Shortly after her first daughter, Emma, was born, the author realized that something was unusual about her: “she opened her eyes, her gaze the glassy surface of a lake. It beckoned me to embrace and protect her, but it frightened me also.” Doctors conducted genetic testing and soon discerned that Emma had “a chromosomal anomaly.” As one physician told Kupershmit and her husband, Tolya, “we can assume that she will live with moderate to profound retardation.” The new parents were devastated, and after they left the hospital without their baby girl, who was being closely monitored, they wrestled with a huge decision: Could they properly and adequately raise a child who would demand a tremendous amount of care and attention? Distraught, they agreed that they couldn’t.
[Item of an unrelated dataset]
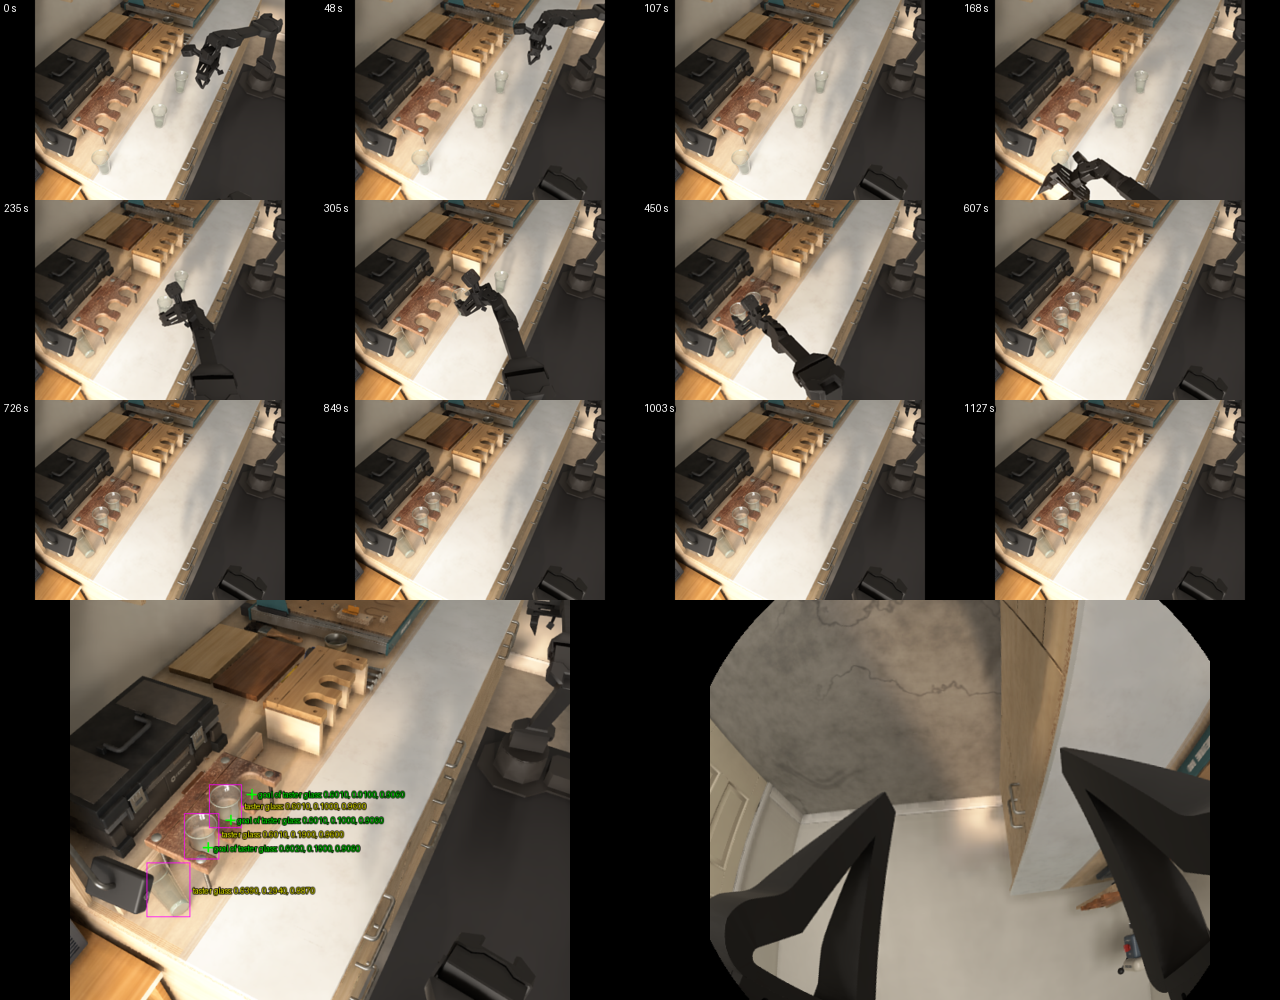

After finding an adoptive family for Emma, they attempted to return to normalcy, but Kupershmit soon discovered that Tolya had been going to visit their daughter. The couple realized that they couldn’t live without her, after all. Soon, Emma was home again, and they adjusted to her needs; eventually, they had two more children, as well. Kupershmit’s prose is straightforward in style, and she tells her story chronologically with occasional backstory about her childhood in Soviet Ukraine, moving to the United States at 8, and starting to date Tolya when she was 16. But as her relationship deepens with Emma, so, too, does the writing become more tender: “Emma was the fulcrum upon which I teetered,” she writes toward the end of the memoir. “I saw then that Emma was teaching me how to be in this world, how to navigate through life. She was intrepid, she feared no one.” The author effectively shows how she learned lessons from raising Emma that allowed her to draw on a wellspring of love for other members of her family. She also relates how Emma’s health complications resulted in difficult challenges and hardships over the years.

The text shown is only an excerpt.